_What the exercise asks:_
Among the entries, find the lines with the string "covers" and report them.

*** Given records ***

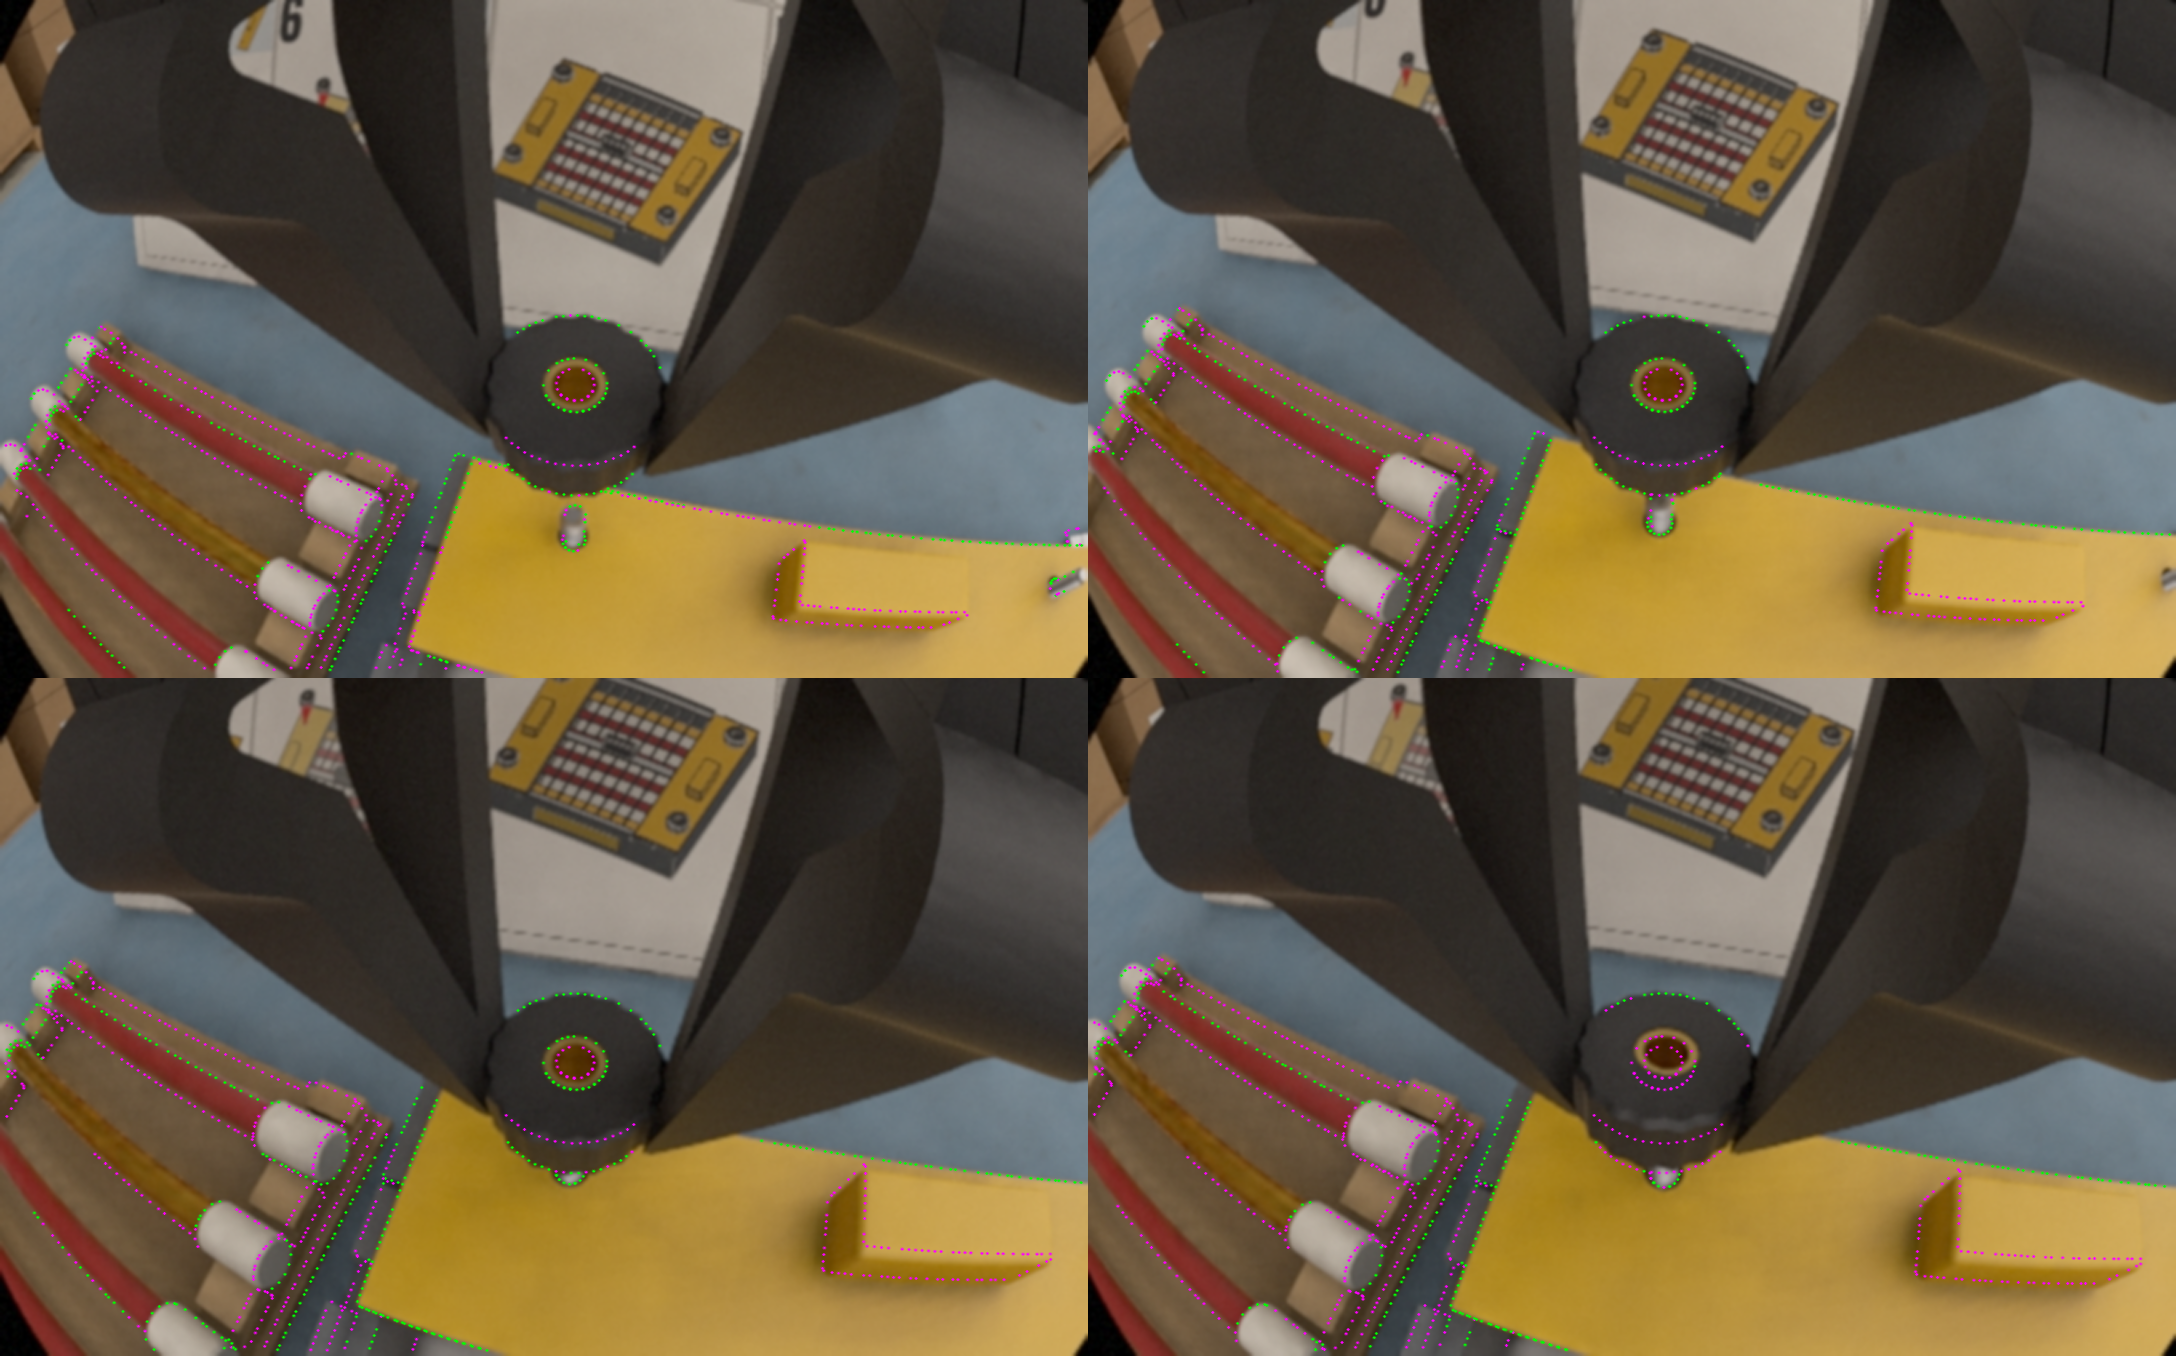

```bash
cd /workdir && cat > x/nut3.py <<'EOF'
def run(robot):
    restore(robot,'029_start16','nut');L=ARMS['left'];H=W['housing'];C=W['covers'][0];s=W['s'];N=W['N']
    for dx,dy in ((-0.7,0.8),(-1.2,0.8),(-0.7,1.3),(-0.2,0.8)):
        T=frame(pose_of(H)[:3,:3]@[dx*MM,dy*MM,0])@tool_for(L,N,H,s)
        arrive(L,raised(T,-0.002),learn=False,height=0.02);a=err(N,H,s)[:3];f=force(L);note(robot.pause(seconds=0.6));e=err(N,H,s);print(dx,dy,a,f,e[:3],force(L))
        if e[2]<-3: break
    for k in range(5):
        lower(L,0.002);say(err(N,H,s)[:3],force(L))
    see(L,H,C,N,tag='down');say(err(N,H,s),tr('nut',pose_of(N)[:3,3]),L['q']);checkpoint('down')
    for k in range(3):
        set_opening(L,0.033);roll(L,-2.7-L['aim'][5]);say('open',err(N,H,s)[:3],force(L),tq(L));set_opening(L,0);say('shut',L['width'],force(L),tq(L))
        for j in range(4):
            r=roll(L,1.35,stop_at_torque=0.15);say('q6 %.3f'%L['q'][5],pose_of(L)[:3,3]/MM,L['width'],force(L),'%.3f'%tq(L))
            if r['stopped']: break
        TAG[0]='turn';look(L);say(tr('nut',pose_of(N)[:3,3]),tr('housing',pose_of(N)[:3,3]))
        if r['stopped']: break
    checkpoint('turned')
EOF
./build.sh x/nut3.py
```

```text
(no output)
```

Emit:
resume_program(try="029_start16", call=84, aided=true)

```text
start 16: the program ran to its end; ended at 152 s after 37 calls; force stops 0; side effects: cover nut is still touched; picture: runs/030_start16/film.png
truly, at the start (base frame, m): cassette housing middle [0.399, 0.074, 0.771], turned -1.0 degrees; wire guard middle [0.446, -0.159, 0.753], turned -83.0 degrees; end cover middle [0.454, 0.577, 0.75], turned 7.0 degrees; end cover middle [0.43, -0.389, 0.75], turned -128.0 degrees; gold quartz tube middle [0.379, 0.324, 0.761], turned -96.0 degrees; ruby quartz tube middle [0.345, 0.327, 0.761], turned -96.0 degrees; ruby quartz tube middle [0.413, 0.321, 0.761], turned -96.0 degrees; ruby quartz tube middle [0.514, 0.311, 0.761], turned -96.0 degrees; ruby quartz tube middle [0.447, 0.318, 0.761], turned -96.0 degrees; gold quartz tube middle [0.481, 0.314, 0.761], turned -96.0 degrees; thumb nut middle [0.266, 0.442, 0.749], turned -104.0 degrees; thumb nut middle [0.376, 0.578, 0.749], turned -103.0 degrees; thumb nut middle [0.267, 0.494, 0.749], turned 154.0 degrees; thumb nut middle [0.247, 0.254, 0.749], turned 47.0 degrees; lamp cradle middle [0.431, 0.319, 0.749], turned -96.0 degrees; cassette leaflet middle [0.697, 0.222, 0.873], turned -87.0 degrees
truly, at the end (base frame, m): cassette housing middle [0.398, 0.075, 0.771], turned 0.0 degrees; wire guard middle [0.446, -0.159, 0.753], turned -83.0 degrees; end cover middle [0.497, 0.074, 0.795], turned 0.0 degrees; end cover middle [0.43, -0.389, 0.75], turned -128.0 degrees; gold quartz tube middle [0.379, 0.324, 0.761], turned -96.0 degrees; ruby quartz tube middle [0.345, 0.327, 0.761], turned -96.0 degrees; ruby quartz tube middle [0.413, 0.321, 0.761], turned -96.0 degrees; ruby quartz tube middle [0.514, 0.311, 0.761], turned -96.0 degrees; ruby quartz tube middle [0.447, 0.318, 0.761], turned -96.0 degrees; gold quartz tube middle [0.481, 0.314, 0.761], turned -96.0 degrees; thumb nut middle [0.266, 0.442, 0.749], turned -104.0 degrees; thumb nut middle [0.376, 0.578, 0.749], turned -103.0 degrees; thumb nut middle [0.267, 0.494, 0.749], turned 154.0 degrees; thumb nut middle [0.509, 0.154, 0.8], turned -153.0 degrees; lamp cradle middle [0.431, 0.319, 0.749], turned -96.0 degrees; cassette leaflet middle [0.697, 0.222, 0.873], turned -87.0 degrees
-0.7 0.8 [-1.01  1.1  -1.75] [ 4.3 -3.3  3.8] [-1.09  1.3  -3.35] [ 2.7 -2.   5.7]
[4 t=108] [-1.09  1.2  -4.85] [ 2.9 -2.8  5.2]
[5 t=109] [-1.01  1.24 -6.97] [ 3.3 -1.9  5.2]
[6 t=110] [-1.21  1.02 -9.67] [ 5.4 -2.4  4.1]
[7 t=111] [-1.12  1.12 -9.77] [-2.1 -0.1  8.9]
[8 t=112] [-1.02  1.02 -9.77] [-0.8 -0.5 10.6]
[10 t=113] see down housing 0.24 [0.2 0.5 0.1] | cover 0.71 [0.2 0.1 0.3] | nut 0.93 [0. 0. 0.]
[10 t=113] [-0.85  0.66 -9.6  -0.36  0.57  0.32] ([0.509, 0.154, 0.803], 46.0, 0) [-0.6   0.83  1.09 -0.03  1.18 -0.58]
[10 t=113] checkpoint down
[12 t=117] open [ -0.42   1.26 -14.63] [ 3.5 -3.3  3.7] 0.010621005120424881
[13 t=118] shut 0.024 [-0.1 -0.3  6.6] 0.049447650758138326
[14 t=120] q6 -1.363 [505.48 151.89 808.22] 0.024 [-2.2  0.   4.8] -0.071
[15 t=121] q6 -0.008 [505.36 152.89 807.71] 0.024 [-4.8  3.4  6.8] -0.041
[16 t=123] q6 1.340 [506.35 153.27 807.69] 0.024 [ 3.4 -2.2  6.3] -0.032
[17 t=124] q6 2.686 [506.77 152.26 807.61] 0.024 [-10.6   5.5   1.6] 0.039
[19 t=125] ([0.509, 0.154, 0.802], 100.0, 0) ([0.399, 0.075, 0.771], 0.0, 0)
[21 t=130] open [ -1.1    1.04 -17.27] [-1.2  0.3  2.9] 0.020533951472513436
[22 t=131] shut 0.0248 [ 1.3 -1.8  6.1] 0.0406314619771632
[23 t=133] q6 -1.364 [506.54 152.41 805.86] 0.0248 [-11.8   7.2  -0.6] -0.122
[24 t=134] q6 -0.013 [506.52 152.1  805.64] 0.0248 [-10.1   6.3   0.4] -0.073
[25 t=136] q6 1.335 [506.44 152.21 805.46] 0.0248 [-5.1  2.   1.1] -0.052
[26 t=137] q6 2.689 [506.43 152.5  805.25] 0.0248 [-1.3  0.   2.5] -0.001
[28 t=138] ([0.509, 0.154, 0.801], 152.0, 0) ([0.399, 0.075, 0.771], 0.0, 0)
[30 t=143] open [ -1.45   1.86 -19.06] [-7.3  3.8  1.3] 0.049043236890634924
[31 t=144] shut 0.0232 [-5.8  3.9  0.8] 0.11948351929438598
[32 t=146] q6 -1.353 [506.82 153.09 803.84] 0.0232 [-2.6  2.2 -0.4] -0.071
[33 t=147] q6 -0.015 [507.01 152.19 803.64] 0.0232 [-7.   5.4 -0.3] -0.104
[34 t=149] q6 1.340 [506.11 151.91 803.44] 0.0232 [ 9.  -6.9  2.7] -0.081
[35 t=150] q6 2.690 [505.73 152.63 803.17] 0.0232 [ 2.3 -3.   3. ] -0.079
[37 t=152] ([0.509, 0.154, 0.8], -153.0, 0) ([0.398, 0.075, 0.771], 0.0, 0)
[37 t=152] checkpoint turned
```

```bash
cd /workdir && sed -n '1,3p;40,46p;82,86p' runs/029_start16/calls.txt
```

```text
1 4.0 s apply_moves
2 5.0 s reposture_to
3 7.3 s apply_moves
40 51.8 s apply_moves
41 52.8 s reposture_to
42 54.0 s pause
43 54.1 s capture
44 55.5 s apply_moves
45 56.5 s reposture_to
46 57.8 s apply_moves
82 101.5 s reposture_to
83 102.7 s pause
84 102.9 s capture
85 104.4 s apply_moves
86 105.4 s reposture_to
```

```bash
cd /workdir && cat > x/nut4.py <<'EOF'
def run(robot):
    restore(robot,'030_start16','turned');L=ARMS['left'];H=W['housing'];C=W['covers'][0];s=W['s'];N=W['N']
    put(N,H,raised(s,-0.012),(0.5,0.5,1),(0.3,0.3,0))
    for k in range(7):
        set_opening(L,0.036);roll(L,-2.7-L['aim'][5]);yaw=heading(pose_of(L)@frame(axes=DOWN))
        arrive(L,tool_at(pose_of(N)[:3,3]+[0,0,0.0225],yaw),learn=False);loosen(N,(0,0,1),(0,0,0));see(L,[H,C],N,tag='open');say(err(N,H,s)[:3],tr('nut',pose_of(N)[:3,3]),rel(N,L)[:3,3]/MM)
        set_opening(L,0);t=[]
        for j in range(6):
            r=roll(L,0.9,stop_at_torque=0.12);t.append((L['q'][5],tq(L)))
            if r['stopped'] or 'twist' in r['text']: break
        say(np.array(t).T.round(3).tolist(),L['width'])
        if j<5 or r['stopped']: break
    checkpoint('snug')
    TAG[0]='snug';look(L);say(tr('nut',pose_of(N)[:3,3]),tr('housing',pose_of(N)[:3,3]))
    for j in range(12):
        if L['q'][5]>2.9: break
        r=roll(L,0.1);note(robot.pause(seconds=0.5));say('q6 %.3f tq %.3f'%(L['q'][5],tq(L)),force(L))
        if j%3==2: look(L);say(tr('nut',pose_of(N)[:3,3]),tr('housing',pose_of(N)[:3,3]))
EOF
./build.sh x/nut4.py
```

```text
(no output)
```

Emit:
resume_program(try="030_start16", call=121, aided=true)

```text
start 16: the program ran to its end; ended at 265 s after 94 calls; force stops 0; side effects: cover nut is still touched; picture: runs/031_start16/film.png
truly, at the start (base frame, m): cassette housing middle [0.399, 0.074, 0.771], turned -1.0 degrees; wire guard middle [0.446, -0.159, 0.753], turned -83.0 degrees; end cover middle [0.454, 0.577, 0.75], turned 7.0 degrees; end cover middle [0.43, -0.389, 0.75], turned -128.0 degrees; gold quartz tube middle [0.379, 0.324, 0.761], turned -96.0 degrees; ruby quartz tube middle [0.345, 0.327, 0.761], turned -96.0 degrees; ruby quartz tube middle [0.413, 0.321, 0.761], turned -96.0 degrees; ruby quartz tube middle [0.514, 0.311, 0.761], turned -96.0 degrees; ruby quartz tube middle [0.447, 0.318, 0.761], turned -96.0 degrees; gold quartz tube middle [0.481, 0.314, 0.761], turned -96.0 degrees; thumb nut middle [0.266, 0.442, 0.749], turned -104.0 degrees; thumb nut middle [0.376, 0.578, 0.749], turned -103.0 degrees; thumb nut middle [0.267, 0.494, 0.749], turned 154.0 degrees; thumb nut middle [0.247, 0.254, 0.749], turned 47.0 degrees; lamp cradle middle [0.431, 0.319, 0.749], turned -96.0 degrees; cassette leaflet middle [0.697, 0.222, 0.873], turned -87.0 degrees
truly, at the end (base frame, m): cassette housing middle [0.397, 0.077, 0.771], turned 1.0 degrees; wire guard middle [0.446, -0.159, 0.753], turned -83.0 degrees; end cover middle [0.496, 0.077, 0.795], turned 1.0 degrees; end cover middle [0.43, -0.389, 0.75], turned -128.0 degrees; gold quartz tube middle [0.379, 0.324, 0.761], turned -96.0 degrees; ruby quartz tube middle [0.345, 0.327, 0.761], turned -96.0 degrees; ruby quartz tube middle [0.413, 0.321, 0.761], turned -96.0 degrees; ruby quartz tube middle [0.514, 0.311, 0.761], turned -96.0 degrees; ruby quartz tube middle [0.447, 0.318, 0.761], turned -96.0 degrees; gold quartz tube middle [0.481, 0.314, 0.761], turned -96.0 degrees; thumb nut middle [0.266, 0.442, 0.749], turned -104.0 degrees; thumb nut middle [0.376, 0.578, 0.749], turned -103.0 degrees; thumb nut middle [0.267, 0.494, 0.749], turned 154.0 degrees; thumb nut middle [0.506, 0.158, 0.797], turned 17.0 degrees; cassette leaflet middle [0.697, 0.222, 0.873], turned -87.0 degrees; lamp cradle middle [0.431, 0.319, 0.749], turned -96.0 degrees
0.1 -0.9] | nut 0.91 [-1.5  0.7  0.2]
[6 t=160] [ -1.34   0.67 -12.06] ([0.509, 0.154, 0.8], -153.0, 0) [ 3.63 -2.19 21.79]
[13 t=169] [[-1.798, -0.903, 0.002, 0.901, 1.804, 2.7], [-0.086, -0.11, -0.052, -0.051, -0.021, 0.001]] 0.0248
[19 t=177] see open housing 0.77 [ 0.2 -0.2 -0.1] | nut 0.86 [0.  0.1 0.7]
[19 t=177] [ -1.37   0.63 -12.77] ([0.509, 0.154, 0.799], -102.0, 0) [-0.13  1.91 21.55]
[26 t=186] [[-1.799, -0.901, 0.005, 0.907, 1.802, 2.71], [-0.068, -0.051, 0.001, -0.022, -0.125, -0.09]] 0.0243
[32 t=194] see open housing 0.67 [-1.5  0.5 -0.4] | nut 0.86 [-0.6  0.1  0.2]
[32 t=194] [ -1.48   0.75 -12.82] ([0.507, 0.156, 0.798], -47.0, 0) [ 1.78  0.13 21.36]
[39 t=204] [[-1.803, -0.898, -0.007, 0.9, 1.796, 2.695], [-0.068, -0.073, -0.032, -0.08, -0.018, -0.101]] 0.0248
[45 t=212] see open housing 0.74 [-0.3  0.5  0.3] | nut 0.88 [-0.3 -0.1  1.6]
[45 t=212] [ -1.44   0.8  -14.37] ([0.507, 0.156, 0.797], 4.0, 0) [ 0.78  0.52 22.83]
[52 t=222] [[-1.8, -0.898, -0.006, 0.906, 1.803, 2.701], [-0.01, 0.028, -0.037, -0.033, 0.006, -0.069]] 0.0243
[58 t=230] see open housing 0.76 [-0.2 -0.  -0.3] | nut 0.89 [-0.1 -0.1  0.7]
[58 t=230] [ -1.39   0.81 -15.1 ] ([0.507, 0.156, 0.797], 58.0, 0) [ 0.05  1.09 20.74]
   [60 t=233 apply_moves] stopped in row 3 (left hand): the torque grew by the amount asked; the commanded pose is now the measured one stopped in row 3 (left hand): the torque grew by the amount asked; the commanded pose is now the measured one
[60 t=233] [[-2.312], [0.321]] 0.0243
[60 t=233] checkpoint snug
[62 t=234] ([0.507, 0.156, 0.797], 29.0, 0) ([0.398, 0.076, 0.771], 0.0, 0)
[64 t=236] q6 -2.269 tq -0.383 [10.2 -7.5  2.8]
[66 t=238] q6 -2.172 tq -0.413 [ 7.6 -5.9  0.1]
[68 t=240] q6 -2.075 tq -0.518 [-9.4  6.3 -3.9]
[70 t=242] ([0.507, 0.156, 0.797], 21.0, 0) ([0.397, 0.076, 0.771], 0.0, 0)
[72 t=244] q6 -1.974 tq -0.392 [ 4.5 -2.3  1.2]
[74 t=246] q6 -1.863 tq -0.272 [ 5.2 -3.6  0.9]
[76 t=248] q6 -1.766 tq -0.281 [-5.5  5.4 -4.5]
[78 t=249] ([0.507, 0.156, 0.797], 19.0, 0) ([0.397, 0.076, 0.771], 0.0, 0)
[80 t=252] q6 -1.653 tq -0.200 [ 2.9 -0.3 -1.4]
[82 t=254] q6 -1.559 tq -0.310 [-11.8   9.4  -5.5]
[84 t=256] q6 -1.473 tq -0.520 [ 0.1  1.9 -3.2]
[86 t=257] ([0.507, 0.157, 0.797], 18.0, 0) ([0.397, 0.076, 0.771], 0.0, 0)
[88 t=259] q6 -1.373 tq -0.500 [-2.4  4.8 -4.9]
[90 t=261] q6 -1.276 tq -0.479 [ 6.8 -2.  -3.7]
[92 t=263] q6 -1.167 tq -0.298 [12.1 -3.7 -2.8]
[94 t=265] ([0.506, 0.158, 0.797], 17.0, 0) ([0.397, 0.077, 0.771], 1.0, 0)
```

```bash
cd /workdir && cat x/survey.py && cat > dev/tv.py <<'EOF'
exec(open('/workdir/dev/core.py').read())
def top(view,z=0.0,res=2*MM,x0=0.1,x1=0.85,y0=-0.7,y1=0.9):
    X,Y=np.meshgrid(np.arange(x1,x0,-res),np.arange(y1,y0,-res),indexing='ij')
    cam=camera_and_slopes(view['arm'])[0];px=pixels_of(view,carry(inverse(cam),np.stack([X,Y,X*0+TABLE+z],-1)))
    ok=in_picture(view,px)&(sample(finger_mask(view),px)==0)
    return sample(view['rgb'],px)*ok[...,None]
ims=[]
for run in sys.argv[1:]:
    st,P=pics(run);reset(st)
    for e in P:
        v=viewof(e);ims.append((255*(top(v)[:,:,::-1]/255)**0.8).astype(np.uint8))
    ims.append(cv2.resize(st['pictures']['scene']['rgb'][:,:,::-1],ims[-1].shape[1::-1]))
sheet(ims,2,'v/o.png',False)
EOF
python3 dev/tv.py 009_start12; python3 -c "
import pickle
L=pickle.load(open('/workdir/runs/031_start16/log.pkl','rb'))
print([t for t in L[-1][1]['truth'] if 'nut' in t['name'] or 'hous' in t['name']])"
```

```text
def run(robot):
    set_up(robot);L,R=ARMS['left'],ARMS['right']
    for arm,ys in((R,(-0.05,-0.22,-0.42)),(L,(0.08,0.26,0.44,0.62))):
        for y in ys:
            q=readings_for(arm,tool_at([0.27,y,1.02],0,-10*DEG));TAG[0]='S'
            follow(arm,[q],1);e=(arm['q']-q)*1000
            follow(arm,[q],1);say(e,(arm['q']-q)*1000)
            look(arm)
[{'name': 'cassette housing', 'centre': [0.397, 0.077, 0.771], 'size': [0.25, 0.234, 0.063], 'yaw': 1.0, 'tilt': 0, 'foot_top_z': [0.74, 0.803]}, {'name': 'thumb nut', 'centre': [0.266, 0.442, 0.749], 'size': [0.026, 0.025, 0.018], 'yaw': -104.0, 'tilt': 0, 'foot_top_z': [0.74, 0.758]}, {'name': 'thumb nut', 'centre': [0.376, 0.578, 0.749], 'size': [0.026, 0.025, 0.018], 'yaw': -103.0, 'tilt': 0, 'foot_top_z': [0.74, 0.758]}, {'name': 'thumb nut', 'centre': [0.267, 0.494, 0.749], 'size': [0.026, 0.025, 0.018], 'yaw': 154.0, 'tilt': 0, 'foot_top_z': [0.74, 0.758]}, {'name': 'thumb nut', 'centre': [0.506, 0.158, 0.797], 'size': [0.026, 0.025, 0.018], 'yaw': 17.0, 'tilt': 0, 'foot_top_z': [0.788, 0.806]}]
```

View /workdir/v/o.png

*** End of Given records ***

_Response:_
    restore(robot,'029_start16','nut');L=ARMS['left'];H=W['housing'];C=W['covers'][0];s=W['s'];N=W['N']
    restore(robot,'030_start16','turned');L=ARMS['left'];H=W['housing'];C=W['covers'][0];s=W['s'];N=W['N']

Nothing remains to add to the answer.